Lifestyle

SUTRADARA ‘TERGANTENG’ TAMPAR KRU PEREMPUAN DI LOKASI SYUTING, APAKAH INDUSTRI FILM MEMANG PENUH KEKERASAN?

Merupakan mimpi banyak anak muda Indonesia untuk bisa berkarier di industri kreatif. Salah satunya adalah industri film. Tapi melihat ekosistem industri film Indonesia saat ini yang dipenuhi beragam kasus kekerasan, akankah industri film Indonesia punya masa depan?

title

FROYONION.COM - Gue percaya, masa depan Indonesia dipegang oleh anak mudanya. 

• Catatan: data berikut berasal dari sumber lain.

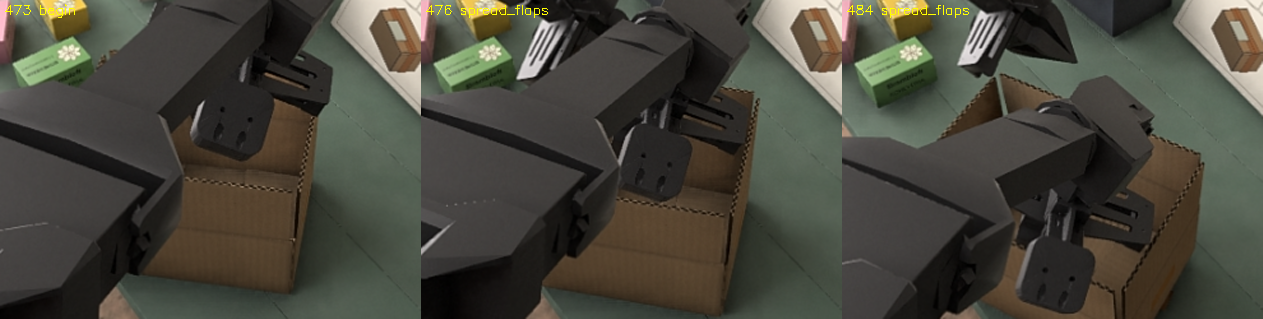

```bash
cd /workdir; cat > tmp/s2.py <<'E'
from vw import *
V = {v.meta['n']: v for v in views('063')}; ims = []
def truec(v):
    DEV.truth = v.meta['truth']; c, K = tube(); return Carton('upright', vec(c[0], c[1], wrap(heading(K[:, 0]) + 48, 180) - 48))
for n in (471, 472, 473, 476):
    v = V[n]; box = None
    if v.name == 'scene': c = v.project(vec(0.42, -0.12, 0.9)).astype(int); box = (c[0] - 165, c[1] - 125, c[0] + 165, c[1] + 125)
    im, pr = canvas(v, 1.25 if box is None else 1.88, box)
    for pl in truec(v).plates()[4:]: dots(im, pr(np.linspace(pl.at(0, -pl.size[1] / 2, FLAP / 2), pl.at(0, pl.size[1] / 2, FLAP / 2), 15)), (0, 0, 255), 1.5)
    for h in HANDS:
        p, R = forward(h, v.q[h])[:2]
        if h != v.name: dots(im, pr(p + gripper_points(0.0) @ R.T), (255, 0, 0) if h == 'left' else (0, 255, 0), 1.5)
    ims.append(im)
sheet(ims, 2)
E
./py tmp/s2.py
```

Kepercayaan gue ini bisa diterapkan di semua bidang. Dari bidang politiknya, bidang ekonominya, bidang budayanya, termasuk perkembangan industri kreatif Indonesia juga bergantung sama anak muda. 

Kenapa? 

Sesederhana karena anak muda Indonesia lah yang akan melanjutkan perkembangan bangsa ini supaya bisa lebih maju. Nggak heran kalo Menteri Keuangan kita, Sri Mulyani, yang sekaligus jadi perempuan Indonesia pertama yang menjabat sebagai Direktur Pelaksana Bank Dunia, pernah bilang kalo Indonesia bisa jadi negara yang maju karena generasi mudanya yang selalu mau belajar.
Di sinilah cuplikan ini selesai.